- Official Canadian poster
- Directed by: Pat Mills
- Written by: Pat Mills
- Produced by: Mike MacMillan; Alyson Richards; Ed Gernon;
- Starring: Pat Mills; Kevin Hanchard; Zahra Bentham; Alex Ozerov; Jen Goodhue; Maria Vacratsis; Eleanor Zichy; Allison Hossack;
- Cinematography: Daniel Grant
- Edited by: Bryan Atkinson
- Music by: Menalon
- Distributed by: Search Engine Films (Canada) Strand Releasing (U.S)
- Release date: 5 September 2014 (TIFF);
- Running time: 81 minutes
- Country: Canada
- Language: English

= Guidance (film) =

2014 film by Pat Mills

Guidance is a Canadian dark comedy film, which premiered at the 2014 Toronto Film Festival on September 5, 2014, as part of the Discovery program.

The full-length directorial debut of Pat Mills, the film stars Mills as David Gold, a down on his luck former child star who fabricates his credentials to take a job as a high school guidance counsellor. An unrecovered alcoholic and drug addict troubled by his faded success and in deep denial about both his closeted gay sexuality and his health following a skin cancer diagnosis, he becomes unexpectedly popular with the students after his habit of introducing them to his own deeply unhealthy coping mechanisms actually helps many of them solve their own problems.
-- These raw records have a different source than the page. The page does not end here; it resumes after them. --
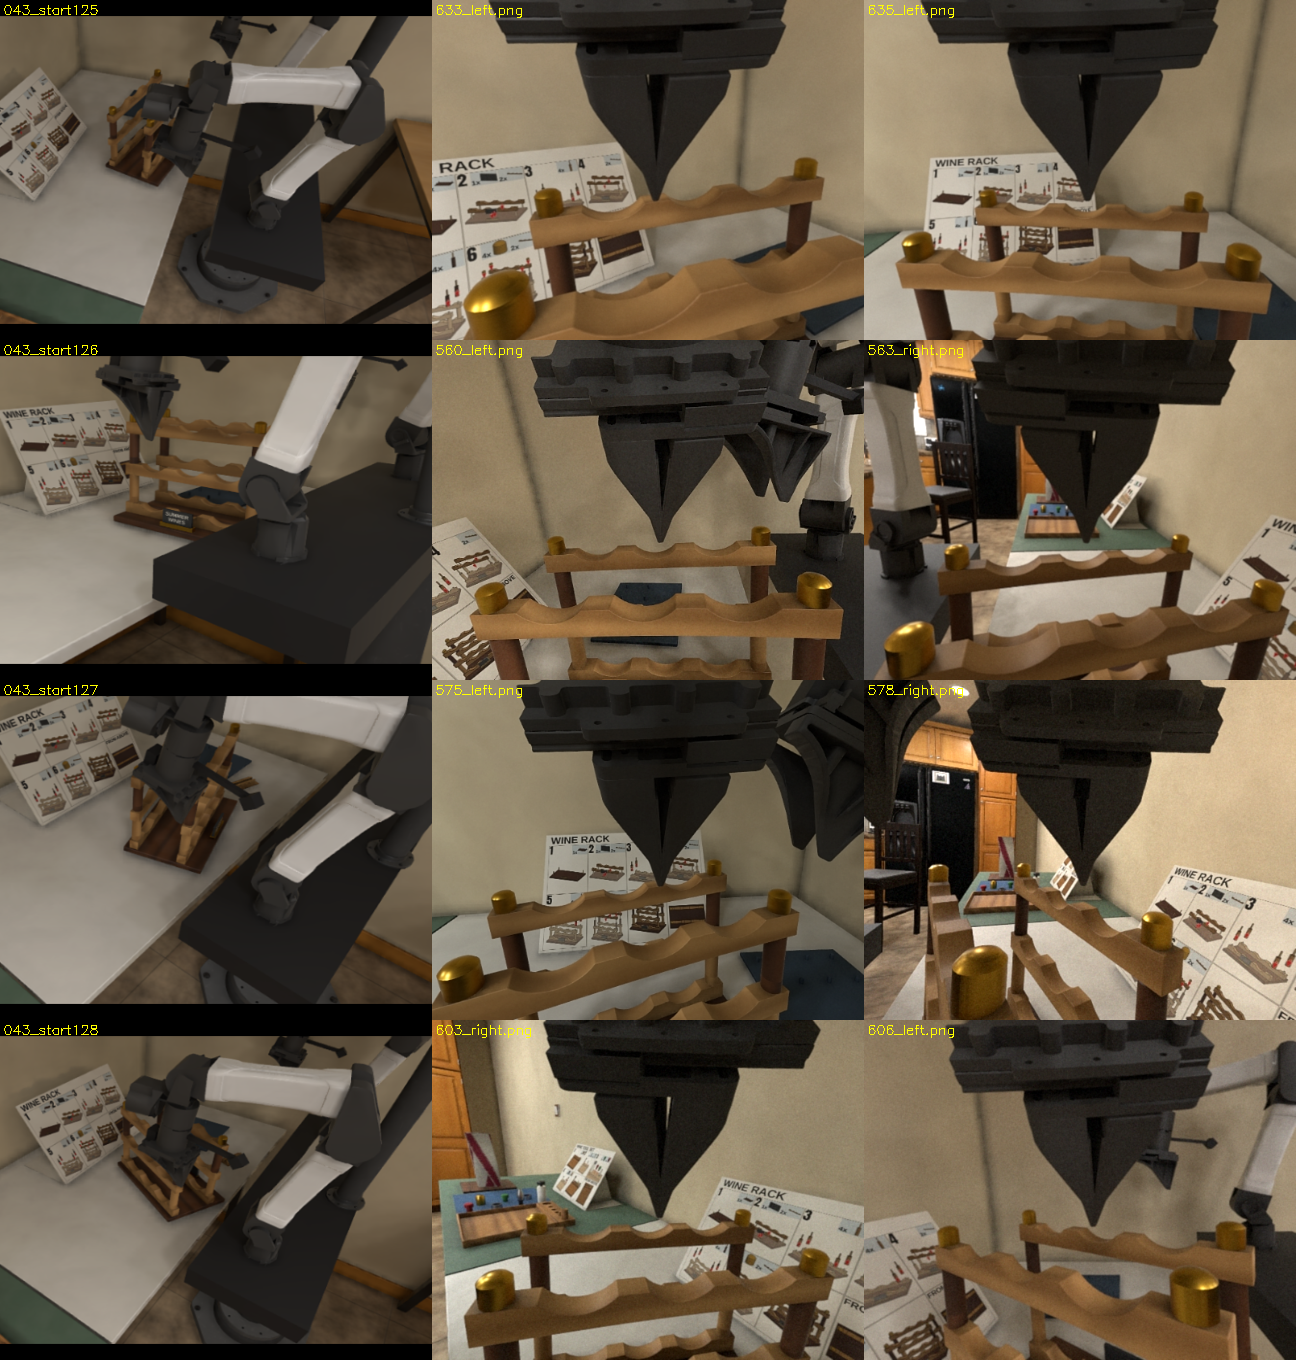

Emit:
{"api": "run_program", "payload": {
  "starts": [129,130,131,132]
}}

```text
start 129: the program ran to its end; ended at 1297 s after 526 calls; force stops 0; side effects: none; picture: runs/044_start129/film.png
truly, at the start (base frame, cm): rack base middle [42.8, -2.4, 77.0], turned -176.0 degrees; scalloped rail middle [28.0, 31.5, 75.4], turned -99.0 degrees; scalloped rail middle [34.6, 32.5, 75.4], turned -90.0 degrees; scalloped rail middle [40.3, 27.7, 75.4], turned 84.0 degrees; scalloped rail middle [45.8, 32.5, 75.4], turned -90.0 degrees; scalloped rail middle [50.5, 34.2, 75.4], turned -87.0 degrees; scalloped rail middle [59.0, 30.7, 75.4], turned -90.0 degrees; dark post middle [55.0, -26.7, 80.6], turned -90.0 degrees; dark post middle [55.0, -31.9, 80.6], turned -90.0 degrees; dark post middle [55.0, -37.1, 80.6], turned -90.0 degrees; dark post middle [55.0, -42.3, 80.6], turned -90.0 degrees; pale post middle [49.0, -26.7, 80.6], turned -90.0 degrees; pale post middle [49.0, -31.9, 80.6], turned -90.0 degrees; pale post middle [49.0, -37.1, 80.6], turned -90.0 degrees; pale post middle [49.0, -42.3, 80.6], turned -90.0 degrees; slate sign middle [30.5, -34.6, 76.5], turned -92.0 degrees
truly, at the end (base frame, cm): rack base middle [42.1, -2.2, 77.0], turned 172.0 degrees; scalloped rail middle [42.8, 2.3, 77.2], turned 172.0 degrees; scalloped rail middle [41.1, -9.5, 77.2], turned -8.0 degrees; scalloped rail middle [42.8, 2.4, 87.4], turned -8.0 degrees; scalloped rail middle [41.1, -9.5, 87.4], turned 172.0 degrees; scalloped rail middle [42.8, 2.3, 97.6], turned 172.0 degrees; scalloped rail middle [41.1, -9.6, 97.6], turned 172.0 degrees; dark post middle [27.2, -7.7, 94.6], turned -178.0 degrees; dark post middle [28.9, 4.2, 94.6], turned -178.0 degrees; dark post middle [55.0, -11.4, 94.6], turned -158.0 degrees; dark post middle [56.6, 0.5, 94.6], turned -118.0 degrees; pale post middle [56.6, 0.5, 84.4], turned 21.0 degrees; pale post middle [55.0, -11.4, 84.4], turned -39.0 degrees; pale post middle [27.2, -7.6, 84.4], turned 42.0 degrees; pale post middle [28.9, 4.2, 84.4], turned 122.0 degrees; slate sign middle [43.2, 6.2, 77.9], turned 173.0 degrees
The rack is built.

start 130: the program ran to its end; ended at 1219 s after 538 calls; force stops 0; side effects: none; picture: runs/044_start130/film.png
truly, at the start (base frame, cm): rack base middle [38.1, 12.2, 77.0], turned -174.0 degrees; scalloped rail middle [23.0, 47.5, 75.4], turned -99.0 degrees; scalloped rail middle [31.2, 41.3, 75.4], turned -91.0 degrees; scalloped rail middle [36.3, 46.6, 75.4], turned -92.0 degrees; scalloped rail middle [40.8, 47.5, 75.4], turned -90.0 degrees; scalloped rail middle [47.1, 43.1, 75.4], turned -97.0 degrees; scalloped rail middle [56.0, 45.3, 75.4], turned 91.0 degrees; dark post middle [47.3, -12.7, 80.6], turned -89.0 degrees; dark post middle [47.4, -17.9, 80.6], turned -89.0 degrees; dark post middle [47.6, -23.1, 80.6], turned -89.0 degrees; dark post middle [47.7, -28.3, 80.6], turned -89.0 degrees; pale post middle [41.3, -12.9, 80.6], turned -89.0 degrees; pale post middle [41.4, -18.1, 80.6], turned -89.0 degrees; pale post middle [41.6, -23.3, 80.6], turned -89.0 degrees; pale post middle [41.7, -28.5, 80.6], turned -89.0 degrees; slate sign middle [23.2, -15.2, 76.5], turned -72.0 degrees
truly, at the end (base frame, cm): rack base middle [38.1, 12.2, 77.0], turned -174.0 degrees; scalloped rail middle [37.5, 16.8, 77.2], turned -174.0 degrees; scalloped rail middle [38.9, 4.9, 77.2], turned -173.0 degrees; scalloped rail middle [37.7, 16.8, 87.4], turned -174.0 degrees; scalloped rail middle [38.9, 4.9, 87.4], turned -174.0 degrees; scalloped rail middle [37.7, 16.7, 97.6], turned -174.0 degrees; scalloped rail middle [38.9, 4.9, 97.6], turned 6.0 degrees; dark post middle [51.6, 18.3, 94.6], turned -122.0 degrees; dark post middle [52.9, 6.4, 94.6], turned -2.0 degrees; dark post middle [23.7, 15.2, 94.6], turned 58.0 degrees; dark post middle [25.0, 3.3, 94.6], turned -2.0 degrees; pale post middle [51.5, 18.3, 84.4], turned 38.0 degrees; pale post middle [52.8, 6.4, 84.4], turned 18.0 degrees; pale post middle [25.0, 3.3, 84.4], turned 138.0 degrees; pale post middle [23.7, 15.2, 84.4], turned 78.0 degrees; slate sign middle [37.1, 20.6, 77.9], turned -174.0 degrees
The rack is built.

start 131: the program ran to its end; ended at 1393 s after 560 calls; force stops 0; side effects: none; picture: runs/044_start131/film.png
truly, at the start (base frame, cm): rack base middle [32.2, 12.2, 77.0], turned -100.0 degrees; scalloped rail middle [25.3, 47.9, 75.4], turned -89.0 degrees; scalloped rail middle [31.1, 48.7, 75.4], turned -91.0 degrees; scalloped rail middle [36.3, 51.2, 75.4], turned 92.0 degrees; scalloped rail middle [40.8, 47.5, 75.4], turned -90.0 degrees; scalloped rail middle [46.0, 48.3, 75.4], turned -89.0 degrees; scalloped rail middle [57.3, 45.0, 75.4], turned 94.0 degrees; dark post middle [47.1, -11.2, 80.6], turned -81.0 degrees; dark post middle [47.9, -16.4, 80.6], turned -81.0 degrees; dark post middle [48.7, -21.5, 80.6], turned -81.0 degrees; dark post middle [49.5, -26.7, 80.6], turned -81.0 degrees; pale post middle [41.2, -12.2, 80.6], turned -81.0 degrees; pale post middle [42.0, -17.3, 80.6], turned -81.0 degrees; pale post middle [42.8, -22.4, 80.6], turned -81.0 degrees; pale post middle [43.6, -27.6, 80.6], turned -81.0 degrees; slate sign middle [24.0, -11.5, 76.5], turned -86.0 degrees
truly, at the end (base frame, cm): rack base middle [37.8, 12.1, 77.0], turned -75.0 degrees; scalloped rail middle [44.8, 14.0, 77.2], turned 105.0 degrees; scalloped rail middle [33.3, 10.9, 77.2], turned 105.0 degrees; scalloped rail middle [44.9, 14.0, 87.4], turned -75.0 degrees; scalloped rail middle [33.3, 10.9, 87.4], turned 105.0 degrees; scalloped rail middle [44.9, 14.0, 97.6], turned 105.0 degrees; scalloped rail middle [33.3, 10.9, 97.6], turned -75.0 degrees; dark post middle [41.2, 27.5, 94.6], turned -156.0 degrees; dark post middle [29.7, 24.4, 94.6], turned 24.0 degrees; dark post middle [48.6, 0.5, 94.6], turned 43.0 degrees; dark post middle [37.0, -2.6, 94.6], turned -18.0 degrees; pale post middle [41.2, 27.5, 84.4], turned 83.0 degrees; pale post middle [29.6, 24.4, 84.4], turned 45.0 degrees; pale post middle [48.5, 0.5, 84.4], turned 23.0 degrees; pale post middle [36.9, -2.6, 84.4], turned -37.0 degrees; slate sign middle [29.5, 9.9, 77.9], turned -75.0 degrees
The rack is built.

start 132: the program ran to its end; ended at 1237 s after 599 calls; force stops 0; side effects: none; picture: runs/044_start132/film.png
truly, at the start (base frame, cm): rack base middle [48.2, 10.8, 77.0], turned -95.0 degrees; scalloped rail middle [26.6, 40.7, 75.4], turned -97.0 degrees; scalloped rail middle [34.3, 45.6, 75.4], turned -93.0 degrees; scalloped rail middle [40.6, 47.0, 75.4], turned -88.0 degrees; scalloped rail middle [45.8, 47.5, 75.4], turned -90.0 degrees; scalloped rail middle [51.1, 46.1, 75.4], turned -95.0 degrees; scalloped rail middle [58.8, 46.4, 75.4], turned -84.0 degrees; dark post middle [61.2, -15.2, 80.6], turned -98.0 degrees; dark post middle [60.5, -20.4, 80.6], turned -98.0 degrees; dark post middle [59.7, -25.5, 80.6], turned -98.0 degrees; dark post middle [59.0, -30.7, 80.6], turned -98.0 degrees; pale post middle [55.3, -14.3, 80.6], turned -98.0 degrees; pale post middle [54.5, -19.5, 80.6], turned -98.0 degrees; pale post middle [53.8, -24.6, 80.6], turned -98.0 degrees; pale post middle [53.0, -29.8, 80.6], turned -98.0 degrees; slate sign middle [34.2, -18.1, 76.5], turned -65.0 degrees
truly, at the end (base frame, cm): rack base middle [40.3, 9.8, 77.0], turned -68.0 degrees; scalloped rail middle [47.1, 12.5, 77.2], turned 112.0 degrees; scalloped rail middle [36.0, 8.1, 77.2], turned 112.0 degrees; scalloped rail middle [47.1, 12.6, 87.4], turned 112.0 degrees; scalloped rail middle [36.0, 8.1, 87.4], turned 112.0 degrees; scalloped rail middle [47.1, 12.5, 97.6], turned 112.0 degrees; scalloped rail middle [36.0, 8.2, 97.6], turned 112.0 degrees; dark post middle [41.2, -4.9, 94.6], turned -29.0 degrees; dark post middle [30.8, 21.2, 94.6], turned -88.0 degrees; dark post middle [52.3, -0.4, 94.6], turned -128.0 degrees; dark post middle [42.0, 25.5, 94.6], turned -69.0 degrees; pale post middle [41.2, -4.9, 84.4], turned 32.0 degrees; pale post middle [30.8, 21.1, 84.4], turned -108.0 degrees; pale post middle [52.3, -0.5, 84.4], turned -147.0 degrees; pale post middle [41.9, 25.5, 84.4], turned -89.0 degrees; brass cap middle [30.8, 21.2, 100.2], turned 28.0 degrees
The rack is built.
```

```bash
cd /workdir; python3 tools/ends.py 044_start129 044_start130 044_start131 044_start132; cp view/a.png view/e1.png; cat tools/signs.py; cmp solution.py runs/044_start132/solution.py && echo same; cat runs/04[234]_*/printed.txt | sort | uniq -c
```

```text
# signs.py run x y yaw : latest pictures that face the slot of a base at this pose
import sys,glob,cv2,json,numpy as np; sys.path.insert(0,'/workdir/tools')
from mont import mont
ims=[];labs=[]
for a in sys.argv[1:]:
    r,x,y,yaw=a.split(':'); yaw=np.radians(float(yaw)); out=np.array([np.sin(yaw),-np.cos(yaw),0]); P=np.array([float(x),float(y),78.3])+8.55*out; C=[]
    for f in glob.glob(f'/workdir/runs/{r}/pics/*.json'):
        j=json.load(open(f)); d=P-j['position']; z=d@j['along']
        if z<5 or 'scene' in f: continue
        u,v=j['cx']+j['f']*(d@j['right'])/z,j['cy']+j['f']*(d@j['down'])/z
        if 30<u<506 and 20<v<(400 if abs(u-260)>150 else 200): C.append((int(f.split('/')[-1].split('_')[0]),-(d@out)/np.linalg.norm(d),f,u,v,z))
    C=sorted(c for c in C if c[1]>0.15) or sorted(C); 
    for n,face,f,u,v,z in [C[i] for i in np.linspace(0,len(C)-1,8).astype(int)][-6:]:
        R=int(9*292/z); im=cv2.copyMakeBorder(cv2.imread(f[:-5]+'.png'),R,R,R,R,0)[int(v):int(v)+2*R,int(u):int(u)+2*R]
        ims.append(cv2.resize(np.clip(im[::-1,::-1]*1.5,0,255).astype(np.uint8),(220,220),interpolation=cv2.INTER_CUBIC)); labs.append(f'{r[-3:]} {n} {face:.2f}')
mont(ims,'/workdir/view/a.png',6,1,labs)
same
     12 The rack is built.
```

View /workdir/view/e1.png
The film's cast also includes Kevin Hanchard, Alex Ozerov, Zahra Bentham, Jen Goodhue, Maria Vacratsis, Eleanor Zichy and Allison Hossack. It has been picked up by Strand Releasing for distribution in the United States.

==Background==
Mills, a former child actor who appeared on the television series You Can't Do That on Television in the 1980s, drew inspiration both from the troubled history of many child actors and from a desire to subvert the conventions of the stereotypical coming out narrative. He describes David Gold as an "alter ego" who faces some of the same insecurities that Mills had dealt with in his own life, but has much more dysfunctional ways of coping with them.

==Release==
Guidance has received positive reviews from critics upon its release. IndieWire called it "a must see and a moving laugh-out-loud romp from start to finish". Variety gave the film a positive review, stating that it was a "delightful debut" and "The modest pic's laughs get bigger as it goes along, and so does its surprising warmth". The Los Angeles Times called it "a creative hat-trick of wildly amusing proportions". Allmovie wrote "the writer-director's premiere effort announces him as a major new onscreen talent and a fresh and welcome comedic voice." It was reviewed as The New York Times Critics' Pick upon its release. Review aggregation website Rotten Tomatoes gives the film a score of 88% based on 16 reviews.